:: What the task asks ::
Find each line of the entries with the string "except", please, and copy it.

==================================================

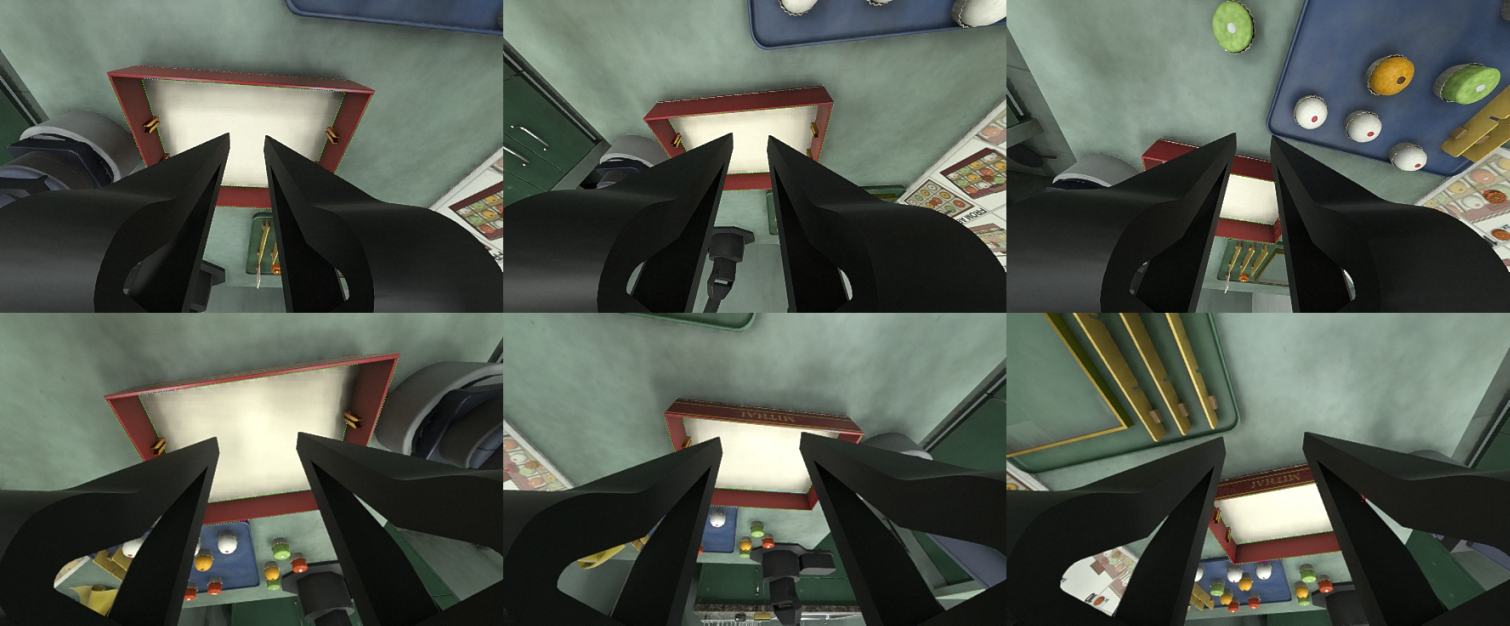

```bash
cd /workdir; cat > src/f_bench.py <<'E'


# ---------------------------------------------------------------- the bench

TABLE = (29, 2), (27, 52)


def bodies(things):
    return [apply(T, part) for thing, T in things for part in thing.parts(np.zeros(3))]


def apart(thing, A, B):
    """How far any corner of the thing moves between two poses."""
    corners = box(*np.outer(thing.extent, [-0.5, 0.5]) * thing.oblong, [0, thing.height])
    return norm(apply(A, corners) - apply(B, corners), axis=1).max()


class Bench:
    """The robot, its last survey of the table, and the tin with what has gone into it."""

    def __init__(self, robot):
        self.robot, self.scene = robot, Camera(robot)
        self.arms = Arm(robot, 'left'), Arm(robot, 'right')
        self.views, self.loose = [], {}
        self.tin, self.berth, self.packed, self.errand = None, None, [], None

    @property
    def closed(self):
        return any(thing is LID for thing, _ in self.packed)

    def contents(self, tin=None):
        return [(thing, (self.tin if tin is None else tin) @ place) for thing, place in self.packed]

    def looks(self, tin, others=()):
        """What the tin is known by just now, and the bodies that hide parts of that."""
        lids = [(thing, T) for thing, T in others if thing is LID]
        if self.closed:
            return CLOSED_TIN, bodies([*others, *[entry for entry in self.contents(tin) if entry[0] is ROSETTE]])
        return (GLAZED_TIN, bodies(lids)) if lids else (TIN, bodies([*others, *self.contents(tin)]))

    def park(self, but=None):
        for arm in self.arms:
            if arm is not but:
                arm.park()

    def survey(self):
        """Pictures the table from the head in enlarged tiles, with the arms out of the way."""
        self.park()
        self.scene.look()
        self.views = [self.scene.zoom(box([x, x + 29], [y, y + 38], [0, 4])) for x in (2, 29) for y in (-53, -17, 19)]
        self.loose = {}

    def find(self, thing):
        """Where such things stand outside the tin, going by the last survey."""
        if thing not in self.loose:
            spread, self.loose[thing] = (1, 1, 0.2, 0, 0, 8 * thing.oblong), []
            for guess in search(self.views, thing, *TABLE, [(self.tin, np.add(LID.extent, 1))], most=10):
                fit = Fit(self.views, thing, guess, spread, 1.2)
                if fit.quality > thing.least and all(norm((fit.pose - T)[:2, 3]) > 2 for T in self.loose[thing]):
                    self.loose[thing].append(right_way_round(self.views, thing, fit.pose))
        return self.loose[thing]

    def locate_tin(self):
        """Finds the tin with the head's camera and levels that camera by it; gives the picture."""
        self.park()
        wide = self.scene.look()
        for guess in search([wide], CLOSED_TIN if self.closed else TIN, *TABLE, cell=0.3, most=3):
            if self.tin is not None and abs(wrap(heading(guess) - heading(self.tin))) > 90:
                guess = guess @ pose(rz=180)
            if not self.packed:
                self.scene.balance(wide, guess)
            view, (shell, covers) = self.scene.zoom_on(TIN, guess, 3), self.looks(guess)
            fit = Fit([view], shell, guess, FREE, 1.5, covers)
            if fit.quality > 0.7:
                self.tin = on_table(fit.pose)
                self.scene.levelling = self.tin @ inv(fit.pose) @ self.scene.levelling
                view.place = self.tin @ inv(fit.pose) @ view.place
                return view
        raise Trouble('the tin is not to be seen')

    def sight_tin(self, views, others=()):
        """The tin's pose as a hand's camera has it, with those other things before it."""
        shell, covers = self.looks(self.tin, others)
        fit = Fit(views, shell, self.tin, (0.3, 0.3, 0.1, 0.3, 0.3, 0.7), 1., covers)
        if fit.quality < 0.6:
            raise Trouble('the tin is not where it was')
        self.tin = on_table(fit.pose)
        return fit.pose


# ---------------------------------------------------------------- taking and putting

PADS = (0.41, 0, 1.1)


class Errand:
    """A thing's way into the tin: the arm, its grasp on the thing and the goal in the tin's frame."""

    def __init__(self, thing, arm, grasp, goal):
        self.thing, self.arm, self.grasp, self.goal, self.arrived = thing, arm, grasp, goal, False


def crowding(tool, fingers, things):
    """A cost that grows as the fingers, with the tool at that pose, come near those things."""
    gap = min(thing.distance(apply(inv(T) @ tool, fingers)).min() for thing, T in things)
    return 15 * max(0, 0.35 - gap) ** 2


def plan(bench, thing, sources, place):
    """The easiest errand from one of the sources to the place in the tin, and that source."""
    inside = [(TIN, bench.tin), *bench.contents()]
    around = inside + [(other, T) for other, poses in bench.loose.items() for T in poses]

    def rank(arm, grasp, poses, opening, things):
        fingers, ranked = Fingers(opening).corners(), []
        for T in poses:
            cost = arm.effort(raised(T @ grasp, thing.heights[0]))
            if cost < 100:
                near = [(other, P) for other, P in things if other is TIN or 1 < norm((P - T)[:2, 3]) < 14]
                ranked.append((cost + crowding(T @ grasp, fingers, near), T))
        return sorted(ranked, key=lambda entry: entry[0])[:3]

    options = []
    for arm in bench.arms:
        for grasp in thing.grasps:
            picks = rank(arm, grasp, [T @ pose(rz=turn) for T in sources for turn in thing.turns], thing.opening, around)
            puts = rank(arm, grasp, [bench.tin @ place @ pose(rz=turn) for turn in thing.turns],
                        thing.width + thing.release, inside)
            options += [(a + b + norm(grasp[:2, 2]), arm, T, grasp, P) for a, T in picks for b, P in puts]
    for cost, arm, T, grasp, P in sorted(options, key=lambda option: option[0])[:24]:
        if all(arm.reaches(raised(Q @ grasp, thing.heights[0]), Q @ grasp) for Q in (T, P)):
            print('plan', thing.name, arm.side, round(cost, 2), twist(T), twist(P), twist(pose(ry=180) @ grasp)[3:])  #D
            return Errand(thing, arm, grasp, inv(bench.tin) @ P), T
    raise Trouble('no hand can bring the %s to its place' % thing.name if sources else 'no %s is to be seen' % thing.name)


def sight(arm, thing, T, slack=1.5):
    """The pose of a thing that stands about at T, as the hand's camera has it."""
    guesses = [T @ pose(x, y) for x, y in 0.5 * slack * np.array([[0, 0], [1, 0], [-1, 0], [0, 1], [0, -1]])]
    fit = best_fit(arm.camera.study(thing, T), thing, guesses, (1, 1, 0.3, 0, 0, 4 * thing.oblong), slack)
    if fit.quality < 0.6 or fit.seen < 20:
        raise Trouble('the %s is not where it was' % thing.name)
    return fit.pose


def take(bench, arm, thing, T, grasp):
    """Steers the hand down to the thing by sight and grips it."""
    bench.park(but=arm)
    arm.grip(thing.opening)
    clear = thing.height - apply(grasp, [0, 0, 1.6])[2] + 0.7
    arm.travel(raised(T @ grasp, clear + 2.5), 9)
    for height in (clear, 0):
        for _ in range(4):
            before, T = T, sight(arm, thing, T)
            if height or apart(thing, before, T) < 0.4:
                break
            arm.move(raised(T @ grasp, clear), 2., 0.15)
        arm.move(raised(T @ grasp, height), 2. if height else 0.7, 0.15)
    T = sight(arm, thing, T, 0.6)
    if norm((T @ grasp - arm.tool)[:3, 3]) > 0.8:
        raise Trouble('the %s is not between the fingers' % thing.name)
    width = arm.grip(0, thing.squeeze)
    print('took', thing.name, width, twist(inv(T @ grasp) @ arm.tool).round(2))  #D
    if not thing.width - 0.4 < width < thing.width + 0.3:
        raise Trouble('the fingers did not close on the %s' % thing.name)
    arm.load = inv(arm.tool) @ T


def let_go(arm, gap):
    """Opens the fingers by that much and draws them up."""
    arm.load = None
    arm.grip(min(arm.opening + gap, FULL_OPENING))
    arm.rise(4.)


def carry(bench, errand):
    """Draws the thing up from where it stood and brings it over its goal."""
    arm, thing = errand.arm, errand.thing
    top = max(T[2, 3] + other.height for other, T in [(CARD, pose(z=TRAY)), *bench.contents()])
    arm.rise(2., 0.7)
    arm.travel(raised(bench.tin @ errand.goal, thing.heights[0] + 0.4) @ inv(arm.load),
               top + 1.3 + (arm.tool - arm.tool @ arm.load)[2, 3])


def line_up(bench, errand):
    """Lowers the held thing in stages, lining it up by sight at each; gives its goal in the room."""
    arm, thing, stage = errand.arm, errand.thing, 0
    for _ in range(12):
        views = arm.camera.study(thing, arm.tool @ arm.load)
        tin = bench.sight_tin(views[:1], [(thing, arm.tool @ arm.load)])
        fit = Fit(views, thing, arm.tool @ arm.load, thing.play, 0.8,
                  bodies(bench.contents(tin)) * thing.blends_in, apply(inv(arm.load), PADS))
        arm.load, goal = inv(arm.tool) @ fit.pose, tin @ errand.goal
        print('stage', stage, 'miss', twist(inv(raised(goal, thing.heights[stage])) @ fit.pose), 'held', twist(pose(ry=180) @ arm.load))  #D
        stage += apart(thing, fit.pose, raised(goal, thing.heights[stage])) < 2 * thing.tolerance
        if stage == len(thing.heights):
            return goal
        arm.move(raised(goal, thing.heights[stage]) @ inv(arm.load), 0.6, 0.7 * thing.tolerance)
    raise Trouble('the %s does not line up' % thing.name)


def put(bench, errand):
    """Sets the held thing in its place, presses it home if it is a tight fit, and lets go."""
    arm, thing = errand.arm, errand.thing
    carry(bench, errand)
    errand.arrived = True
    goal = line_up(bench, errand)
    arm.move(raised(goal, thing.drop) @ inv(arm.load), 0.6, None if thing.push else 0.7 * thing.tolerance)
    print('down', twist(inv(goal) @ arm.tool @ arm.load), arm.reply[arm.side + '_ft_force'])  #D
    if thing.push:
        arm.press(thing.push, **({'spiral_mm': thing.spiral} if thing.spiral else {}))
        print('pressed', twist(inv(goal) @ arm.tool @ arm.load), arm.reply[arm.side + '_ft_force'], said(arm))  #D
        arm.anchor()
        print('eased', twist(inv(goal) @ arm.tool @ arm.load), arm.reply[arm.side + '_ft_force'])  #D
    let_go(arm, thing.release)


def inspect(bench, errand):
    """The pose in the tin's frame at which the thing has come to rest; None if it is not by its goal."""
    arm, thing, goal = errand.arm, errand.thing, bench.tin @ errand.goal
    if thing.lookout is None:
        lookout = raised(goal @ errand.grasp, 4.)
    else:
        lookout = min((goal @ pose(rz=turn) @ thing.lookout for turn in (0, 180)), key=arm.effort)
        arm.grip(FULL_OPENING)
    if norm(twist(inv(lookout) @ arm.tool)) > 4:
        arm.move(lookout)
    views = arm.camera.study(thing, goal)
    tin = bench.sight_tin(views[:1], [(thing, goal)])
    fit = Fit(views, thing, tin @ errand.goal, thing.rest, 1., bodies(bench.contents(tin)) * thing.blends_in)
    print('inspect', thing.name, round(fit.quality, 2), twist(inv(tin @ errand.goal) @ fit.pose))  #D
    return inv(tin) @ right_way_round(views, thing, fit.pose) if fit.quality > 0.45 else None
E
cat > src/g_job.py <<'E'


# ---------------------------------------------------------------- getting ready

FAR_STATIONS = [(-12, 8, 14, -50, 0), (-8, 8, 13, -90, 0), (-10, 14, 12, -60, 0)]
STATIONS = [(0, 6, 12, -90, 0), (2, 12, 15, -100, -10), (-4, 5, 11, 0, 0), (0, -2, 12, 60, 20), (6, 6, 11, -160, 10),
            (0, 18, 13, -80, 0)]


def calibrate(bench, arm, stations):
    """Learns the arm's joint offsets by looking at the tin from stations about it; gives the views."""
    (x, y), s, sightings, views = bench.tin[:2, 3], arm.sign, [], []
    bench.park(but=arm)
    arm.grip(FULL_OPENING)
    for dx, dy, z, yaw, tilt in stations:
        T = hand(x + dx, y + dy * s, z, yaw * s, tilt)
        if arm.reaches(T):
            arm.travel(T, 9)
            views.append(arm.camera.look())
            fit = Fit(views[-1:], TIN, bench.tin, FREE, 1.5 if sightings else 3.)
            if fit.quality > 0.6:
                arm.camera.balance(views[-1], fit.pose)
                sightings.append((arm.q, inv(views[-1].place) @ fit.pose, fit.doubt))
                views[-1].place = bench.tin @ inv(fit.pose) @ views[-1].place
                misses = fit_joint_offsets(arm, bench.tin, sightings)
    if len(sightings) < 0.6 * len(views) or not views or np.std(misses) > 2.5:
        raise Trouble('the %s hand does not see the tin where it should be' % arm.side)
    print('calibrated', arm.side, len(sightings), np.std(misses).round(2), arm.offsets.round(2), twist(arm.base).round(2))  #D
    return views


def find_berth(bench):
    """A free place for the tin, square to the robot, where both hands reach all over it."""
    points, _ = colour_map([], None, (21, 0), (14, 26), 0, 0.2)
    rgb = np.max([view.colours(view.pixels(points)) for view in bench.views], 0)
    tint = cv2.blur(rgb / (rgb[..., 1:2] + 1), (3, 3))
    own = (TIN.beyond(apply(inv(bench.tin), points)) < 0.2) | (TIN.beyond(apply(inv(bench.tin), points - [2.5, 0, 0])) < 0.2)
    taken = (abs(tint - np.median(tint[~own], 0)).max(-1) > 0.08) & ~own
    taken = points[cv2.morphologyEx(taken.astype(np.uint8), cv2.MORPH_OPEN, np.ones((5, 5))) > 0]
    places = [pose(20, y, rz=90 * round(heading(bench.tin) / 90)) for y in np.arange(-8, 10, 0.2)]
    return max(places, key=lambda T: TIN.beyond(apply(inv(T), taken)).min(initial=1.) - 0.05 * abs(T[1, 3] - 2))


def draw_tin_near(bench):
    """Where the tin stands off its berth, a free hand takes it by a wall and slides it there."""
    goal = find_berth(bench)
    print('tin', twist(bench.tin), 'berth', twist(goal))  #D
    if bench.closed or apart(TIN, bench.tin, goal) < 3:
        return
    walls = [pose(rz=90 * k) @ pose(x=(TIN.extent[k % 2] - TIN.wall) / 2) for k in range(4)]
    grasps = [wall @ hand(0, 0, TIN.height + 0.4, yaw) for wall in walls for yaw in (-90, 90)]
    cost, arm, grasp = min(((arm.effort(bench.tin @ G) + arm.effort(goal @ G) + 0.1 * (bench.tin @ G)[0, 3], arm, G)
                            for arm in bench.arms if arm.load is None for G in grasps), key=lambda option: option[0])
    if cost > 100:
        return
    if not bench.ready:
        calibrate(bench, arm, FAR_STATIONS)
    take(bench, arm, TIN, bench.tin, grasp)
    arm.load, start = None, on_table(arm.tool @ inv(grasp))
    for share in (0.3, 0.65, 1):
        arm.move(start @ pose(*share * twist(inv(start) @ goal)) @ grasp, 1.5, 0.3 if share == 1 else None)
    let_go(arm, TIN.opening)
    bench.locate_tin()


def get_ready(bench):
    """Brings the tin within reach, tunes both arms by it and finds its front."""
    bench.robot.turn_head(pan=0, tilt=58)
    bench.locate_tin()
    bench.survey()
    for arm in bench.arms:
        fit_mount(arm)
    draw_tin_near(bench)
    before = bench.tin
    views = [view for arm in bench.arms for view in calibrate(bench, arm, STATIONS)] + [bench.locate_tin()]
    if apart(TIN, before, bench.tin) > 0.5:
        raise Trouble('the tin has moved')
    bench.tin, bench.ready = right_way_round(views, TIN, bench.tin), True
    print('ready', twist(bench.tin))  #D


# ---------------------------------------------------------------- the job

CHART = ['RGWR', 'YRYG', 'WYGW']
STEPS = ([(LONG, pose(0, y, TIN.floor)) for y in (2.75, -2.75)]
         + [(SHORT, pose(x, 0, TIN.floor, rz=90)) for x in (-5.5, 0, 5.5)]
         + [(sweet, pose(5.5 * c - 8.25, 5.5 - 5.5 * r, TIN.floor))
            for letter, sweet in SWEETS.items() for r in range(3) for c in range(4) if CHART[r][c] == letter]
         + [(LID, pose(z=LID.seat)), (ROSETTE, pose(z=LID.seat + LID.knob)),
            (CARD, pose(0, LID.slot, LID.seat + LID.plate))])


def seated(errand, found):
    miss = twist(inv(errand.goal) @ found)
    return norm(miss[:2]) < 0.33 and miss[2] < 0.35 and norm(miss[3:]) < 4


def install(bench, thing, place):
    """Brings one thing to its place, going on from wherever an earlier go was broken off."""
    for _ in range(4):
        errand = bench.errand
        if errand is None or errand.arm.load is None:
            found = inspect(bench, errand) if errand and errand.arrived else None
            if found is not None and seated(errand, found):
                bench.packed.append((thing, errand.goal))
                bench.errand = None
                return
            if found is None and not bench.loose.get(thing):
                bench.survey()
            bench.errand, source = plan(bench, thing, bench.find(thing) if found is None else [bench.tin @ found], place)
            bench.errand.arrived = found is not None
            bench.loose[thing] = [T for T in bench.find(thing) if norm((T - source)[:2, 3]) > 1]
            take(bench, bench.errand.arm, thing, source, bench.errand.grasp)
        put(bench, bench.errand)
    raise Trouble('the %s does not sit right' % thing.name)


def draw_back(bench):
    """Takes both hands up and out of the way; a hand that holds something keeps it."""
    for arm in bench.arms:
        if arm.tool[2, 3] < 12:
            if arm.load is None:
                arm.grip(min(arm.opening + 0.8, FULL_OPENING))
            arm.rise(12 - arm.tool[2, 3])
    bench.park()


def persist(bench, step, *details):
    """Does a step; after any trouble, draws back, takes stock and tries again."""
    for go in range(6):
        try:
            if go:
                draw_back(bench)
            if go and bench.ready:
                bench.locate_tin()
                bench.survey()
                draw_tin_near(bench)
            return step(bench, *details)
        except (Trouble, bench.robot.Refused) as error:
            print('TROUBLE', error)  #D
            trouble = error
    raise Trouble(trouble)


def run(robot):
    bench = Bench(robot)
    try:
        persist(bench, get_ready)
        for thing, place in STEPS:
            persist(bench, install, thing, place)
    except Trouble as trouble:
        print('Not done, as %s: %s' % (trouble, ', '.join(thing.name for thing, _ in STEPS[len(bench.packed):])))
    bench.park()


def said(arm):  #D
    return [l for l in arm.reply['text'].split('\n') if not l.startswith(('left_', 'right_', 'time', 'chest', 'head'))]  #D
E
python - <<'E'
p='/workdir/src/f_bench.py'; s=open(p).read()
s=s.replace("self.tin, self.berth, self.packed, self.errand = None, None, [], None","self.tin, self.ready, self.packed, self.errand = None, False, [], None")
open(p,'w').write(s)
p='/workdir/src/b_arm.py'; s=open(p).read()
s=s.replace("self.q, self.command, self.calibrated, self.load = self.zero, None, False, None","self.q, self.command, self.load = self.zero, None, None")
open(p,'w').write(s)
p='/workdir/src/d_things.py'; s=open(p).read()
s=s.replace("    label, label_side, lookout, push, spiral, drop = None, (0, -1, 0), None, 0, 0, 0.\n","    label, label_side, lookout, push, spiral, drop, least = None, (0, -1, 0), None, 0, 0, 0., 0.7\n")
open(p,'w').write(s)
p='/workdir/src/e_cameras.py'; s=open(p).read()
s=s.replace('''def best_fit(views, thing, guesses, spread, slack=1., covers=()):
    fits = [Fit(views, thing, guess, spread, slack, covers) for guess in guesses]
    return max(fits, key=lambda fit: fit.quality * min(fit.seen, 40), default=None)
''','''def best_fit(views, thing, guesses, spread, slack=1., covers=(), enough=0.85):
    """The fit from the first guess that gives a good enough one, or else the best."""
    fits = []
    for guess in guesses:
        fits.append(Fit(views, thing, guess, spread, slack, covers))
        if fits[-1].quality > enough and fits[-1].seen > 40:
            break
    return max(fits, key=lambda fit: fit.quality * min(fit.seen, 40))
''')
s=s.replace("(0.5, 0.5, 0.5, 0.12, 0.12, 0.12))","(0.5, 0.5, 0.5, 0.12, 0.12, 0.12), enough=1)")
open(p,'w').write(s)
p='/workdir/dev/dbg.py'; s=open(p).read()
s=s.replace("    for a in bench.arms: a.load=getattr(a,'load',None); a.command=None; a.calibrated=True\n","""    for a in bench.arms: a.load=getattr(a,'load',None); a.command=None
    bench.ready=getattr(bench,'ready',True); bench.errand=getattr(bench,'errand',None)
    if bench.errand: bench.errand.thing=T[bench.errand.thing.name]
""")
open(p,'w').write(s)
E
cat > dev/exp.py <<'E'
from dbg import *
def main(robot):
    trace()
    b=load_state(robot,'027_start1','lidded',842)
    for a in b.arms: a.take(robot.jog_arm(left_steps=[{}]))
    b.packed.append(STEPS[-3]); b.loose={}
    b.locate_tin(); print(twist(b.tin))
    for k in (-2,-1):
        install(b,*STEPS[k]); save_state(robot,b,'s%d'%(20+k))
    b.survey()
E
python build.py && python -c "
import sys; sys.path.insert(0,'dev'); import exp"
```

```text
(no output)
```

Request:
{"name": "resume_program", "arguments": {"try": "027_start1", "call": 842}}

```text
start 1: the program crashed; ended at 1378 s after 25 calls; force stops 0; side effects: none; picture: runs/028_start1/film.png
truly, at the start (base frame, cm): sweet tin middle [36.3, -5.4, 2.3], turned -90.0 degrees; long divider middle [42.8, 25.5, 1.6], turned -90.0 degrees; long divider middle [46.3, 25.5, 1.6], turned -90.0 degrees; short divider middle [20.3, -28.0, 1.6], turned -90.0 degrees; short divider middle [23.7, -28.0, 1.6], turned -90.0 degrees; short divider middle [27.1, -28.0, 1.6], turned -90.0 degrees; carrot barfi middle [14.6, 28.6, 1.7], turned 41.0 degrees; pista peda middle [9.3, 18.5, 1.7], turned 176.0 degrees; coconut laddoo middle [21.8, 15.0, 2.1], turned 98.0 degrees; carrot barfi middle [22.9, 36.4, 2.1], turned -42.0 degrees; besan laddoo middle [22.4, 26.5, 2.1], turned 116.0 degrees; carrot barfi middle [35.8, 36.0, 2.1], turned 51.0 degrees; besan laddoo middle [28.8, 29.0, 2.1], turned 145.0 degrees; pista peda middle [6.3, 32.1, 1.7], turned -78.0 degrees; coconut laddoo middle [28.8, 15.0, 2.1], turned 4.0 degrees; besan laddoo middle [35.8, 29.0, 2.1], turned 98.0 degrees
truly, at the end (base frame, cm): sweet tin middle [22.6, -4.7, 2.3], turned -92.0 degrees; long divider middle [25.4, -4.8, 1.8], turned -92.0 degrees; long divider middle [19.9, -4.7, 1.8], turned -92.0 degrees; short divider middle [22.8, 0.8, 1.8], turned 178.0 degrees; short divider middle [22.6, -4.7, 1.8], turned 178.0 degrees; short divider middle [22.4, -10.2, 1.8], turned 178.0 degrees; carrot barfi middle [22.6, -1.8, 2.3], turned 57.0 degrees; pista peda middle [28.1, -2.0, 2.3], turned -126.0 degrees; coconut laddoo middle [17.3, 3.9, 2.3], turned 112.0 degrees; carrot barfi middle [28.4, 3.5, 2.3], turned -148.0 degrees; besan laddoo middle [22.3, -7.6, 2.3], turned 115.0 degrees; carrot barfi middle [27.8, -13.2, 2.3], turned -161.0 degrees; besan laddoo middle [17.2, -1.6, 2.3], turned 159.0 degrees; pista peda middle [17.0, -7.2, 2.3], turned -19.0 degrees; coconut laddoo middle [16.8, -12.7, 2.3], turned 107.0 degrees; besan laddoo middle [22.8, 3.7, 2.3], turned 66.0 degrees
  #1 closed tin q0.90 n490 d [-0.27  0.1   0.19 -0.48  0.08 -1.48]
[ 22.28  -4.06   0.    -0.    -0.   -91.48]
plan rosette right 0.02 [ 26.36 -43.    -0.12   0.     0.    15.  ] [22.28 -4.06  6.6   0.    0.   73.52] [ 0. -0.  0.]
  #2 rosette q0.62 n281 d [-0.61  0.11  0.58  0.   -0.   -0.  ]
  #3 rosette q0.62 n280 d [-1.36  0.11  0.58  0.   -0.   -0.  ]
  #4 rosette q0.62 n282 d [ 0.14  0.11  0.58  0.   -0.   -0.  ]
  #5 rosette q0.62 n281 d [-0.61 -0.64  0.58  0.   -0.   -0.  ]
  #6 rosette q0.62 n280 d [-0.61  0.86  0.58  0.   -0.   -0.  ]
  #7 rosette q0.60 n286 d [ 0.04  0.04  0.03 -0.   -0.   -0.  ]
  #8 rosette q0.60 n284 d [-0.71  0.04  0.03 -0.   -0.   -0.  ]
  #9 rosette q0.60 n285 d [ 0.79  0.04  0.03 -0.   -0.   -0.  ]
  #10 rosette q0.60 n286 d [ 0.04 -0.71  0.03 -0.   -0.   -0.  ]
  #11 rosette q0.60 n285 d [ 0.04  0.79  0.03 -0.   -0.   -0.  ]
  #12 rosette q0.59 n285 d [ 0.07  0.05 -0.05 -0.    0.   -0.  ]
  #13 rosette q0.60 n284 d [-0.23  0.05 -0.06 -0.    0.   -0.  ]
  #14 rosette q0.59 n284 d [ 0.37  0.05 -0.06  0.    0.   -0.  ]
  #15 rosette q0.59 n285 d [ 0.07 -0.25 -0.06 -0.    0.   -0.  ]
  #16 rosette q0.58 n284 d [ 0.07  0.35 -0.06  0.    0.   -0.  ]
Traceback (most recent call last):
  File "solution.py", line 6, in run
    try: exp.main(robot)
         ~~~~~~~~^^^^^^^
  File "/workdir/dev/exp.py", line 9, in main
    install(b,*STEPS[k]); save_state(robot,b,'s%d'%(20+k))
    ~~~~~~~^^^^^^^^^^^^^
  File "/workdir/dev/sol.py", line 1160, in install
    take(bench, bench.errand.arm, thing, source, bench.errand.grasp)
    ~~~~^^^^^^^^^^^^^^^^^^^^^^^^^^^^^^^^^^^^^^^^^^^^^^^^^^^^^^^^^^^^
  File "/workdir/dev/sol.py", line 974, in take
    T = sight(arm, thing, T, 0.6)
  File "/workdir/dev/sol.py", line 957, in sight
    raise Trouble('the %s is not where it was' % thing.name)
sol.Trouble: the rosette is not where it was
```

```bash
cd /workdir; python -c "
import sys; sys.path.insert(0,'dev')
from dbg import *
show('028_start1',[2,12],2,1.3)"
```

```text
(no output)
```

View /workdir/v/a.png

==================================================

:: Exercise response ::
        except (Trouble, bench.robot.Refused) as error:
    except Trouble as trouble:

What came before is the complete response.